したがって、債務者を保護するため、債権を譲渡した事に対する承諾又は譲渡した事を通知することもあります。

■二重譲渡とは
民法では、債務者を保護するだけでなく、債権の譲受人(債権を買った人)に対する保護についても定めています。
債権譲渡で最も多いトラブルが、債権を複数の人や会社に売ってしまうという所謂「二重譲渡」という手口です。
ファクタリングの例で言えば、債権を有している利用者が、Aファクタリング会社とBファクタリング会社の双方に債権を売却し、買取代金を二重にせしめるといった形です。
この場合、A社とB社のいずれかは既に譲渡されている債権を譲り受けたという事になり、債務者からの支払を受ける事が出来ません。

『どちらが先に譲り受けたのかが争点』
A社とB社、どちらが正当な権利者なのか。
これはズバリ“通知又は承諾”が早い方に軍配が上がり、「承諾であれば承諾書の日付」「通知であれば確定日付の早い方」が正当な権利者となり、債務者に対して権利を主張出来る事になります。

二重譲渡は刑事事件となる可能性

対抗要件でも負けてしまった債権の譲受人は買取代金だけを丸々取られてしまっているので、当然ですが、民事上の債務不履行責任(賠償責任)だけでなく、懲役・罰金等の刑事責任をも問われる可能性があります。

『民事上の責任』
民法では、契約違反や不法行為により、相手方に損害を与えた場合、損害賠償責任や債務不履行責任を問う事が出来ると規定しています。
また、譲渡人が譲受人を害する事を知っていた場合、当該債権譲渡を取り消し、支払った買取金額の返還を請求する事も可能です。

『刑事上の責任』
二重譲渡を行った者に詐欺罪が成立するかどうかですが、刑法第246条1項では「人を欺いて財物を交付させた者は、10年以下の懲役に処する。
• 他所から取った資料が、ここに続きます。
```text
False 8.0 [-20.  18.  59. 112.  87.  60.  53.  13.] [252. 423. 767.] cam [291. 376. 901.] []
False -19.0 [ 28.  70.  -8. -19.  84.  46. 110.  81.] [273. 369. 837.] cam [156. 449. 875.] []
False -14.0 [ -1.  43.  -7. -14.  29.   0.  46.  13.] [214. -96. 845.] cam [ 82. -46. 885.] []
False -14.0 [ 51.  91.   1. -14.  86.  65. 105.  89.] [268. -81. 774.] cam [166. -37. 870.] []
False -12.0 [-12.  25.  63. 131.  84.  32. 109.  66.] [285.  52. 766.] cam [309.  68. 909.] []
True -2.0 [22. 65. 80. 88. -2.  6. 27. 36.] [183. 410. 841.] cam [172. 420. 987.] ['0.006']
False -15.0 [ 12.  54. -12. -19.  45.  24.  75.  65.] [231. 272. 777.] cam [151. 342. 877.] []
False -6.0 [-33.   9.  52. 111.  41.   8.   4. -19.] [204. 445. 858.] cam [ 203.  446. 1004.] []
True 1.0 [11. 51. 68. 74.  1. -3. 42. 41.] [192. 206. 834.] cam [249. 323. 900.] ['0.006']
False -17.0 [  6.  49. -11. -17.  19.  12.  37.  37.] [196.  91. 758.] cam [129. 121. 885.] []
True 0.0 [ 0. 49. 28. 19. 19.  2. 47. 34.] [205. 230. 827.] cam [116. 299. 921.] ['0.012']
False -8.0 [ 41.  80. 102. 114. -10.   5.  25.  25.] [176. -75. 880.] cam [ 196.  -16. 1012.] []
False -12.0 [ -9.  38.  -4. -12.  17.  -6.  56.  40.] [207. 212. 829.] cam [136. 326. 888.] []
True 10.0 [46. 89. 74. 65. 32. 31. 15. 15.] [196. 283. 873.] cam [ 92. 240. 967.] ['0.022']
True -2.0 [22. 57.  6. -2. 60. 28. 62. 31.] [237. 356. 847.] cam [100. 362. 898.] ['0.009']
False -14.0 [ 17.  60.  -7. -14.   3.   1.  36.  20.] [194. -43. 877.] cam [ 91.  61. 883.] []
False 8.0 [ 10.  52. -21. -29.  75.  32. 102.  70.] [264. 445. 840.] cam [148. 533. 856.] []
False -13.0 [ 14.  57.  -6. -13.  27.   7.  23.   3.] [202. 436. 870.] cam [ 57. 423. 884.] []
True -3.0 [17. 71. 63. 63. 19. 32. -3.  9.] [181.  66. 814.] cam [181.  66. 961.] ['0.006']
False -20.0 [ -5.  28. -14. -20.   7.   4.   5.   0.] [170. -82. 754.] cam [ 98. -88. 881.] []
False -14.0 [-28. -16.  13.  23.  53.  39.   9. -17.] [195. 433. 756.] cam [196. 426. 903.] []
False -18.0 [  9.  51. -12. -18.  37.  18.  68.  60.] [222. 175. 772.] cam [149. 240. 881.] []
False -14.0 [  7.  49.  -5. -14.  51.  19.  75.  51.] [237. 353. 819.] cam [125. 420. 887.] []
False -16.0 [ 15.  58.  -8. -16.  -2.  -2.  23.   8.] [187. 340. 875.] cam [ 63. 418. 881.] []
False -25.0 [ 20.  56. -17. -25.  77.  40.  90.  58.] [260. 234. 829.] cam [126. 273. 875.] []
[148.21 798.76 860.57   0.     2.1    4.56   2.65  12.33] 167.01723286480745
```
」、刑法第246条2項では「(略)財産上不法の利益を得、又は他人にこれを得させた者も同項と同様とする。」とあり、成立する余地は十分に考えられます。

■実際に刑事告訴する事も
ファクタリング会社の一部では、二重譲渡の事実が確認された場合、実際に警察へ刑事告訴するケースがあります。
連絡等も途絶えてしまった場合等は、やむを得ない措置と言えるかもしれません。
債権の二重譲渡は民事事件のみならず刑事事件にまで発生する恐れがありますので、絶対にやめましょう。